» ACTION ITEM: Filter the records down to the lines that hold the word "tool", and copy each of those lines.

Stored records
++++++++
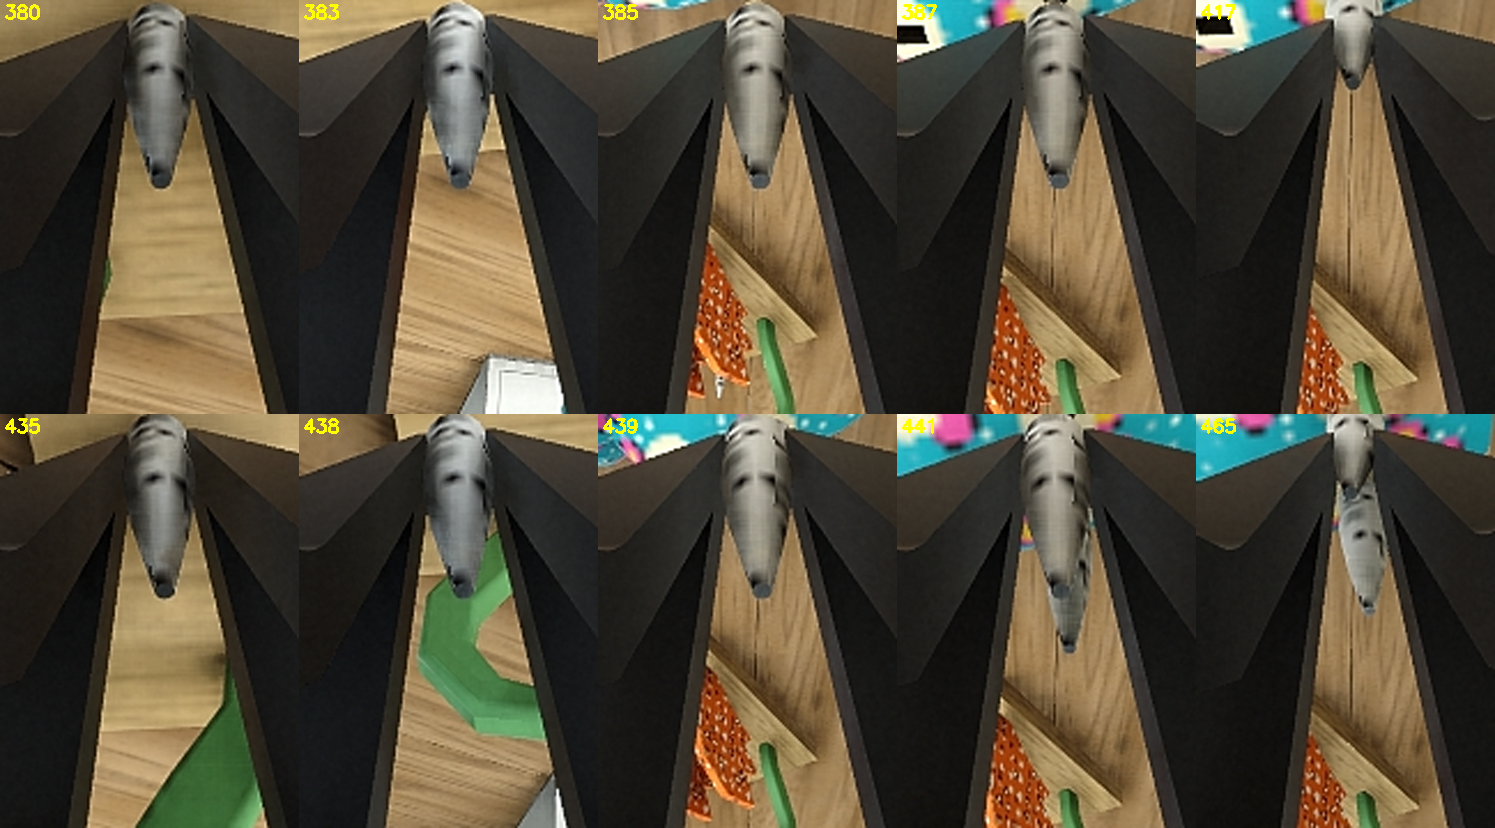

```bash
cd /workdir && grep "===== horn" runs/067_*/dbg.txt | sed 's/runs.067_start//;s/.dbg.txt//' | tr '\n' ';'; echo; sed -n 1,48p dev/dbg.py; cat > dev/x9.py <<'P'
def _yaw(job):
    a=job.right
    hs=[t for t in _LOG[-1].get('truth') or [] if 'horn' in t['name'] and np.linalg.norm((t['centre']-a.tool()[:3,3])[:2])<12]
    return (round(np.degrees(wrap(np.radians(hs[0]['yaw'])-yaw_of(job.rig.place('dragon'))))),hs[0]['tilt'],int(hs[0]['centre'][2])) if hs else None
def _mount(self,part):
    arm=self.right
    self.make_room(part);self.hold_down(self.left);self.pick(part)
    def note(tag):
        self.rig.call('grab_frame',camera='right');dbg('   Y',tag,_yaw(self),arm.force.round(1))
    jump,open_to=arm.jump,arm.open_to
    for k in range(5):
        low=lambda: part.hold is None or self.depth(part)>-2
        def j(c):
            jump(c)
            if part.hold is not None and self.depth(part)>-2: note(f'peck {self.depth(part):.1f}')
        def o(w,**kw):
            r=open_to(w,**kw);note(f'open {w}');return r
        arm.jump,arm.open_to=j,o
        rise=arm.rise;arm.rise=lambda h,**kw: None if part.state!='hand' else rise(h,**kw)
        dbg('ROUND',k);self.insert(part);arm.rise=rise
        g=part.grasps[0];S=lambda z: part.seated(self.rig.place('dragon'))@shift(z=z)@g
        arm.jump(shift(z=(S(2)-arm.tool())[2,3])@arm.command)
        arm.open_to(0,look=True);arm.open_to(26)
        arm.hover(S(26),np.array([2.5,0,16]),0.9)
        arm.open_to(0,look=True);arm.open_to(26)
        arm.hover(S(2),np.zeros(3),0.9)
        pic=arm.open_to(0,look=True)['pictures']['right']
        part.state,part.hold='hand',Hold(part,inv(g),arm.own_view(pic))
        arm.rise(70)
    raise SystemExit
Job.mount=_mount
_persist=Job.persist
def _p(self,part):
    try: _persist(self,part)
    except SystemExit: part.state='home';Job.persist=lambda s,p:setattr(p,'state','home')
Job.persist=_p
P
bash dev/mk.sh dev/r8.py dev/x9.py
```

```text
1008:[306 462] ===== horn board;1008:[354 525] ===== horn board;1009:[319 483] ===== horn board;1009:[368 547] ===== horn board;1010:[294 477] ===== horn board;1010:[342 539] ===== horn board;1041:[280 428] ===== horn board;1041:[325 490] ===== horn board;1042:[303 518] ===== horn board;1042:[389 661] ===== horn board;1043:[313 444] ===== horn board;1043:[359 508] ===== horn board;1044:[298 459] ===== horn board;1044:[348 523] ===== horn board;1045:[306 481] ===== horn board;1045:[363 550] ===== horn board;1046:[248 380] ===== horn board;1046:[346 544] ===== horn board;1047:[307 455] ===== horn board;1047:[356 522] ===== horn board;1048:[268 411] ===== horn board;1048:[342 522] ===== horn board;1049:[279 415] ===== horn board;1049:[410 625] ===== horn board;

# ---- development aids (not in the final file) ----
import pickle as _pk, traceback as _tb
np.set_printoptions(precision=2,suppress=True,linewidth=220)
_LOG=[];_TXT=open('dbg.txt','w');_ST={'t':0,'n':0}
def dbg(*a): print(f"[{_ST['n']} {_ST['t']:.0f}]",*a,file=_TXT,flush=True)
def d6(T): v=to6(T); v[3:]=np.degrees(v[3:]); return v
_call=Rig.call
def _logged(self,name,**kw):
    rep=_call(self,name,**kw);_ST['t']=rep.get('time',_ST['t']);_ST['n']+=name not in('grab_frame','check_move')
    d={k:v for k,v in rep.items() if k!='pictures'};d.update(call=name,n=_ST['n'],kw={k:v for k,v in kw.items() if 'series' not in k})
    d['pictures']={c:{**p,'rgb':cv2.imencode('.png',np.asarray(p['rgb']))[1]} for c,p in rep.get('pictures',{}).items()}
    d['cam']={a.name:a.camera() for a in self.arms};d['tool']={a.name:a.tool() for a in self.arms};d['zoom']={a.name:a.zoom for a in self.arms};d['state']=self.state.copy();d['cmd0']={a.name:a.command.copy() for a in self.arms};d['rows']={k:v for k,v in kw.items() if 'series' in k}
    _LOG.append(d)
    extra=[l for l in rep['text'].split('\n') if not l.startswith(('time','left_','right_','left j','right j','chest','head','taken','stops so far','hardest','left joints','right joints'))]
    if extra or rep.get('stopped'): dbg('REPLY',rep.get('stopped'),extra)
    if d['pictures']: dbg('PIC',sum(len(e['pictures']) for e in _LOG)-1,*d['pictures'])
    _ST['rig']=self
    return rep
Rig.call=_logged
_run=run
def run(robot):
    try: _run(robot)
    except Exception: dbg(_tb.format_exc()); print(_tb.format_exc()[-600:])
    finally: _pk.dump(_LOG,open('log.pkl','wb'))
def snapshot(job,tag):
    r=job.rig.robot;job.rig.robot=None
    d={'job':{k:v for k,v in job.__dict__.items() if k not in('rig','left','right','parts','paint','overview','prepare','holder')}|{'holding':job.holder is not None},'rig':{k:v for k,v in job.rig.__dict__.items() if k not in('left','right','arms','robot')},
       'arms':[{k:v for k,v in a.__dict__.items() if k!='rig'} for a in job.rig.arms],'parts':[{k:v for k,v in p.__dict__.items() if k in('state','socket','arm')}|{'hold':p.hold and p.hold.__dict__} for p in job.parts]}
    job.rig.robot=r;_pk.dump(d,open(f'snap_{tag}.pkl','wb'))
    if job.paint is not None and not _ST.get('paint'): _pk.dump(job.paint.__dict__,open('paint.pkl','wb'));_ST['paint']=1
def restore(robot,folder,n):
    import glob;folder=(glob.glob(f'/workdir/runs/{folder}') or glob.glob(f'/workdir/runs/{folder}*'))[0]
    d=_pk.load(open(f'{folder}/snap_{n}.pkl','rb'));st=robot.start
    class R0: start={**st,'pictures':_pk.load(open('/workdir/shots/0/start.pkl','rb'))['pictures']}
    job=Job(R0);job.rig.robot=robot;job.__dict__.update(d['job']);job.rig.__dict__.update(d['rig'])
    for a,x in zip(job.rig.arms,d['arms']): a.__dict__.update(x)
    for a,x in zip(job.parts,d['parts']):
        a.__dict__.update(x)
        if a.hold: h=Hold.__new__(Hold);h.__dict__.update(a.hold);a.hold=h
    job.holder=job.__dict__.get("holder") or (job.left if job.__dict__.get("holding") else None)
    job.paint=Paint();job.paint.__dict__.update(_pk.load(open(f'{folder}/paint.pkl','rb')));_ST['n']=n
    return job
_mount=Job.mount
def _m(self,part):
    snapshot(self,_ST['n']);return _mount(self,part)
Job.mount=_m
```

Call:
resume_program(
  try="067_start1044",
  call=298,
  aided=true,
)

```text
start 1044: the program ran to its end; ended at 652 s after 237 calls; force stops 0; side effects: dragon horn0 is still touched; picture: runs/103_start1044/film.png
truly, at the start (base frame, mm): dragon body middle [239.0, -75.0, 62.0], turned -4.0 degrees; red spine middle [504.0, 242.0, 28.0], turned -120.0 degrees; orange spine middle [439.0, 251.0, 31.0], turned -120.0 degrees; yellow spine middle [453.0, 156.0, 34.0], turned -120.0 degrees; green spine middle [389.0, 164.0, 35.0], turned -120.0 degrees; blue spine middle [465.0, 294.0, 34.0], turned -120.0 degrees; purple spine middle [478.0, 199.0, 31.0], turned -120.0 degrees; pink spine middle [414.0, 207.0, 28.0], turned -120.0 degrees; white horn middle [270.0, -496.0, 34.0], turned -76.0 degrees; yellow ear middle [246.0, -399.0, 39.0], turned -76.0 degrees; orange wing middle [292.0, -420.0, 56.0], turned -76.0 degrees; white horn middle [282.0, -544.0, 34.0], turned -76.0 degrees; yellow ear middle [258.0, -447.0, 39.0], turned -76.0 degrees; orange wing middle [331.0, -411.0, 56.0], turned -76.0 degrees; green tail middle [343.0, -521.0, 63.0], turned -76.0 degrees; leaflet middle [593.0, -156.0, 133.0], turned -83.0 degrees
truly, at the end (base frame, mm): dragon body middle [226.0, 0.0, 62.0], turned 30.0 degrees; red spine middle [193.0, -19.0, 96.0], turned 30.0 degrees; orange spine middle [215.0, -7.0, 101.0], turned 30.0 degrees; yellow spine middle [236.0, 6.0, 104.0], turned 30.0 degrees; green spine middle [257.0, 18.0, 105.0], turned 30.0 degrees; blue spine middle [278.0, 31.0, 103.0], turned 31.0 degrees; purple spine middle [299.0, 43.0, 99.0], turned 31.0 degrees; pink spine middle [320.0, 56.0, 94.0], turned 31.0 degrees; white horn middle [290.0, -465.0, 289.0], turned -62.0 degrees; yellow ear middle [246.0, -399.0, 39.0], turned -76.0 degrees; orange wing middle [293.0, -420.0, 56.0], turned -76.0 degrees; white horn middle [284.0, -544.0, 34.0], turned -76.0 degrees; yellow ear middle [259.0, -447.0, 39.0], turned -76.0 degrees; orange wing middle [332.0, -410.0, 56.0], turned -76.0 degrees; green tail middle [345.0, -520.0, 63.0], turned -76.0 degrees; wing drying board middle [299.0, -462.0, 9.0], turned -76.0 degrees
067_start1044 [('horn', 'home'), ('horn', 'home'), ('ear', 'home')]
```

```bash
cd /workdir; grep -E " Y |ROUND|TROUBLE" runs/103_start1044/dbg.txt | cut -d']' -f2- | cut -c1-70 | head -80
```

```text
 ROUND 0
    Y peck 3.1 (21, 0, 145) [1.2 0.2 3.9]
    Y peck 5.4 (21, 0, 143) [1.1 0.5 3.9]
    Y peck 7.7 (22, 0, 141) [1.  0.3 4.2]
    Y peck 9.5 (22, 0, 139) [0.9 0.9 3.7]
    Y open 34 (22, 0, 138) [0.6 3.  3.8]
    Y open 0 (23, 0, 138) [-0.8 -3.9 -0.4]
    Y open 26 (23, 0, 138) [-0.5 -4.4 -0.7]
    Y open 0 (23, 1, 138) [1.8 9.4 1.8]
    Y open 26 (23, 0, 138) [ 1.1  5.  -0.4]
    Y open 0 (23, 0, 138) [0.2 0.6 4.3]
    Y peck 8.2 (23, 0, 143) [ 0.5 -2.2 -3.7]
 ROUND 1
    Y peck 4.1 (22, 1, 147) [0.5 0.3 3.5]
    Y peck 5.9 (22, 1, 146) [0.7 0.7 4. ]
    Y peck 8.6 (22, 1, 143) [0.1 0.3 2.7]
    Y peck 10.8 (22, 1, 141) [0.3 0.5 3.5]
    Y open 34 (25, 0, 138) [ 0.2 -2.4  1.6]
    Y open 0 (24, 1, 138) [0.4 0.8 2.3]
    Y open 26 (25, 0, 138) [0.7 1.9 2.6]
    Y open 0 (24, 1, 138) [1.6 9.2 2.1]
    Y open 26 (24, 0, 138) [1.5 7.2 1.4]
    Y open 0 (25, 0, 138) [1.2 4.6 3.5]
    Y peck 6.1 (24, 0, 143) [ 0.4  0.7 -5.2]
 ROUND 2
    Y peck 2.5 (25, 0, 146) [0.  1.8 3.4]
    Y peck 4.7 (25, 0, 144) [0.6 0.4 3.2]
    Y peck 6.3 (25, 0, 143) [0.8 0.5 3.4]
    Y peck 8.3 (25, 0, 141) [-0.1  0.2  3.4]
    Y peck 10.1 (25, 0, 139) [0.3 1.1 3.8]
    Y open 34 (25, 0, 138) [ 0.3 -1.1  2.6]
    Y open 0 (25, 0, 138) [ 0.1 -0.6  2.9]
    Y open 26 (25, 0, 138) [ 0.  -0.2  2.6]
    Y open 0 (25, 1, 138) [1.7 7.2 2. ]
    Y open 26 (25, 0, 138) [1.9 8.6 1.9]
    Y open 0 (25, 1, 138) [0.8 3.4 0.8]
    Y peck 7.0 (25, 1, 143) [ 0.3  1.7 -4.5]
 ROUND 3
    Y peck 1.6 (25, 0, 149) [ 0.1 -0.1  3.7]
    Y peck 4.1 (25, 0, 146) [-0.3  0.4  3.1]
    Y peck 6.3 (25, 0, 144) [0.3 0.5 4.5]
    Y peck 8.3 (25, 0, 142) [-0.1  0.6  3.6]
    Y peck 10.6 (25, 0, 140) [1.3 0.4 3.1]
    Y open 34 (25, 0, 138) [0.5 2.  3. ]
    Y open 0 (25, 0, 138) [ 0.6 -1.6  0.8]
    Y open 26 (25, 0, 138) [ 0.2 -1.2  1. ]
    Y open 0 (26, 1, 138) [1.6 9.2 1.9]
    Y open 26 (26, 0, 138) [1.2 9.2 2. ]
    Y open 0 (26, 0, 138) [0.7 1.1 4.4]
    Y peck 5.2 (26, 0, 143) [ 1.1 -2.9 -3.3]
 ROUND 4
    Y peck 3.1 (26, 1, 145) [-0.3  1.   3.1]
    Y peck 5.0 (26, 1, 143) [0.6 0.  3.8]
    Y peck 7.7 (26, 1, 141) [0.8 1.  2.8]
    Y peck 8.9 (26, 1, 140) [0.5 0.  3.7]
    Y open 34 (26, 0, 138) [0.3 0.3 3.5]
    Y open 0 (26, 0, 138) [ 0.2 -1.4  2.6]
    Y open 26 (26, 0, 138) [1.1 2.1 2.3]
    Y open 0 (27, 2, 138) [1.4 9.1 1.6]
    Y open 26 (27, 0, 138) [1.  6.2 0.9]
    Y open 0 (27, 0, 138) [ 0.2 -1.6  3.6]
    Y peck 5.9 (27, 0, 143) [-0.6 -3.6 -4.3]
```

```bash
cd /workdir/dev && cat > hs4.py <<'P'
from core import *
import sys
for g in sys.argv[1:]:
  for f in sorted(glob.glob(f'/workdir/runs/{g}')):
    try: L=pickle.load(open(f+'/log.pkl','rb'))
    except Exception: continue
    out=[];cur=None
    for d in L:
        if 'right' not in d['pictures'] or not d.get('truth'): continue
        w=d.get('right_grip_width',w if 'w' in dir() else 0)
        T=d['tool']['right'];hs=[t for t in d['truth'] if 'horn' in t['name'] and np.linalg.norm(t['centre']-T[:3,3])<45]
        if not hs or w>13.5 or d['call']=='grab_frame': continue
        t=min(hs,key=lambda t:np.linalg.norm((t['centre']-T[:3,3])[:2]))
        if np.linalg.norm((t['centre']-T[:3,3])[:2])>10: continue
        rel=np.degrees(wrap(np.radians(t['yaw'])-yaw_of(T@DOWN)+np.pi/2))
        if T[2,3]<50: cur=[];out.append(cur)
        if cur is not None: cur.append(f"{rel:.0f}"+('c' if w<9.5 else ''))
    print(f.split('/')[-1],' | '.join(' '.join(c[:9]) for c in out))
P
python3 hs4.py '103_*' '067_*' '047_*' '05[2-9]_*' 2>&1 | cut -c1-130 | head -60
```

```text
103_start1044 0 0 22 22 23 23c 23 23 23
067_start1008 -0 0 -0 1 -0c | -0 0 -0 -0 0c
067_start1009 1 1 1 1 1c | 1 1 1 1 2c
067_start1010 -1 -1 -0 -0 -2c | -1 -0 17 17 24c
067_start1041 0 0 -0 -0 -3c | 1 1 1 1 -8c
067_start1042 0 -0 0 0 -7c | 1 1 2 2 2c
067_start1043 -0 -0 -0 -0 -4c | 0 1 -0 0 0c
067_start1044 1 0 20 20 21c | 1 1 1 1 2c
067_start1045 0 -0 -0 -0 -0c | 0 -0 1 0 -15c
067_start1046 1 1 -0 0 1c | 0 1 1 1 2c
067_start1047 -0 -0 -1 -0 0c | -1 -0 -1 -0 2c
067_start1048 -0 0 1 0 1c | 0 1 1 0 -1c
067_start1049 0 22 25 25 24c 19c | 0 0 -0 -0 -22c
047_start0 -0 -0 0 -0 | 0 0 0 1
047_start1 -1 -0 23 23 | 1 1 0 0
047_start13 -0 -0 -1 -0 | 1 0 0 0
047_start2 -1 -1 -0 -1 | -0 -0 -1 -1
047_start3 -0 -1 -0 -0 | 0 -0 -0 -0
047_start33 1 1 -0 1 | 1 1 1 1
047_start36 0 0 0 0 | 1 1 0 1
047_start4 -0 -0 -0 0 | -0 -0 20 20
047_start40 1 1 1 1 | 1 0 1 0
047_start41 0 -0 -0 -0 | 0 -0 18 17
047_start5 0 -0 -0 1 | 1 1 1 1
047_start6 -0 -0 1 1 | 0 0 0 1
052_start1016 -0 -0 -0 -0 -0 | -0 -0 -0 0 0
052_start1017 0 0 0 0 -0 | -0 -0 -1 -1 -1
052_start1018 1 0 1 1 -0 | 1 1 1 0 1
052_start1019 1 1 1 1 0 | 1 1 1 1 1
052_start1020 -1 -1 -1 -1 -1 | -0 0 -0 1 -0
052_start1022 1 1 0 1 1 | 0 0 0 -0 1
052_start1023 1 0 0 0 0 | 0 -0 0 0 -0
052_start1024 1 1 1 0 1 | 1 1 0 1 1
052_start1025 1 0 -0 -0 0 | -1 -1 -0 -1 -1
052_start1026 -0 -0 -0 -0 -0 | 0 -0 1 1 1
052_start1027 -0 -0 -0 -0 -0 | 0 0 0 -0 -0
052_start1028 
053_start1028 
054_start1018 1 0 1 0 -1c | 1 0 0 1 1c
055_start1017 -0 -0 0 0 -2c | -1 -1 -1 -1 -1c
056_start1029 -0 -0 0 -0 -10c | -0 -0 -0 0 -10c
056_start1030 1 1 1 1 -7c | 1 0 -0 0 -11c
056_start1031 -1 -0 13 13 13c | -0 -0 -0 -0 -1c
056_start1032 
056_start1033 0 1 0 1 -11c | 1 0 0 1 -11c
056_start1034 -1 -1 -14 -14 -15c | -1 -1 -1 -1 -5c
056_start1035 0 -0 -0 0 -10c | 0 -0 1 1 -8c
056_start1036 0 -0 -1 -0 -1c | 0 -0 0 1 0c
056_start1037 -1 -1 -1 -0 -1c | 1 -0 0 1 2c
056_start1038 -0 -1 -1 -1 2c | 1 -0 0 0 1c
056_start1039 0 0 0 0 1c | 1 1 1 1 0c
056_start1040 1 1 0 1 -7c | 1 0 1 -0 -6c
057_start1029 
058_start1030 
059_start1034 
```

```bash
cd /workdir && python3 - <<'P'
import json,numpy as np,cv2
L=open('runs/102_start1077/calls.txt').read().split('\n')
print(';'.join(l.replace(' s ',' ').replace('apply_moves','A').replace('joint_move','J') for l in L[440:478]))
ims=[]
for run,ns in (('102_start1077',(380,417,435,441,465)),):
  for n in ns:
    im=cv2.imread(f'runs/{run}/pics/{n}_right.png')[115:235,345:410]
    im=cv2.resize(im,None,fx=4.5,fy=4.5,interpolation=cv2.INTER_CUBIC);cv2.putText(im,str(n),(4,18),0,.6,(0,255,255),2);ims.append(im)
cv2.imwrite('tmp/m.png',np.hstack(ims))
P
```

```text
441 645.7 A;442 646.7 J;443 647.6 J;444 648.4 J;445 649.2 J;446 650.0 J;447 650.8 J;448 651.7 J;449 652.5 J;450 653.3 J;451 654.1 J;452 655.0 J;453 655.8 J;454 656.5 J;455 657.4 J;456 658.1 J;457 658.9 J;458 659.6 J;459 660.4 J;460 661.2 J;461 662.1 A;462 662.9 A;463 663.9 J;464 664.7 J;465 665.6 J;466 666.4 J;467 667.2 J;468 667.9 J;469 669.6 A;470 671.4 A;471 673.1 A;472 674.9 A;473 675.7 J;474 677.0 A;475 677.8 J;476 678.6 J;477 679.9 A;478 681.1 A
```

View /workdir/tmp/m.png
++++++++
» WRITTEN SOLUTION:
    hs=[t for t in _LOG[-1].get('truth') or [] if 'horn' in t['name'] and np.linalg.norm((t['centre']-a.tool()[:3,3])[:2])<12]
        arm.jump(shift(z=(S(2)-arm.tool())[2,3])@arm.command)
    d['cam']={a.name:a.camera() for a in self.arms};d['tool']={a.name:a.tool() for a in self.arms};d['zoom']={a.name:a.zoom for a in self.arms};d['state']=self.state.copy();d['cmd0']={a.name:a.command.copy() for a in self.arms};d['rows']={k:v for k,v in kw.items() if 'series' in k}
        T=d['tool']['right'];hs=[t for t in d['truth'] if 'horn' in t['name'] and np.linalg.norm(t['centre']-T[:3,3])<45]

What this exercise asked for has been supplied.